Ralliant (RAL) has seen mixed short term trading, with the share price down about 1.6% over the past day and 1.4% over the past week, but up over the past month and past 3 months.
See our latest analysis for Ralliant.
With the share price now at $52.97, Ralliant’s 90 day share price return of 19.63% versus a 3.42% year to date share price return suggests momentum has been building recently. This can reflect shifting expectations for the company’s growth or risk profile.
If Ralliant’s move has you looking around the sector, this could be a good moment to scan high growth tech and AI stocks for other tech names showing interesting price trends and fundamentals.
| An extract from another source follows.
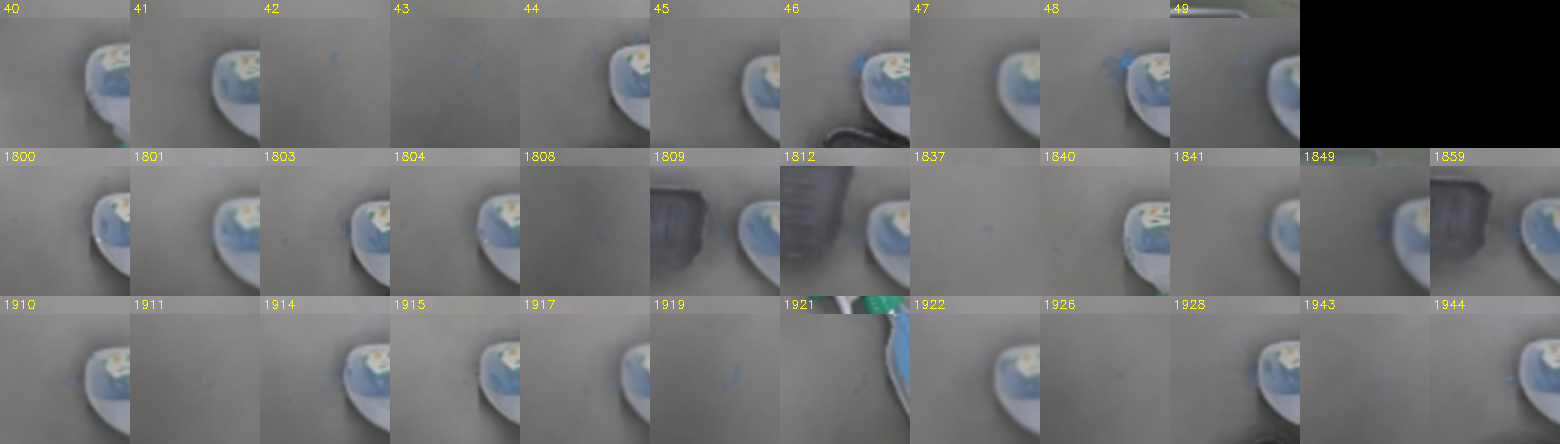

With Ralliant trading at $52.97, a value score of 2, a small 8.29% gap to the average analyst price target, and an intrinsic value estimate that is 4.84% above the market, you have to ask: is there still a buying opportunity here, or is the market already pricing in future growth?
On a P/E of 25.5x at a share price of $52.97, Ralliant sits slightly below both its Electronic industry average and its closest peer group, even though our estimate of future cash flow value is $50.52. That mix of signals gives you a valuation that is not clearly stretched, but not obviously cheap either.
The P/E ratio compares the current share price to earnings per share and is a quick way to see how much investors are paying for each dollar of profit. For a company like Ralliant that supplies test and measurement instruments, sensors, and safety systems to industrial and electronics end markets, earnings based measures are often a common reference point because profit quality matters alongside growth expectations.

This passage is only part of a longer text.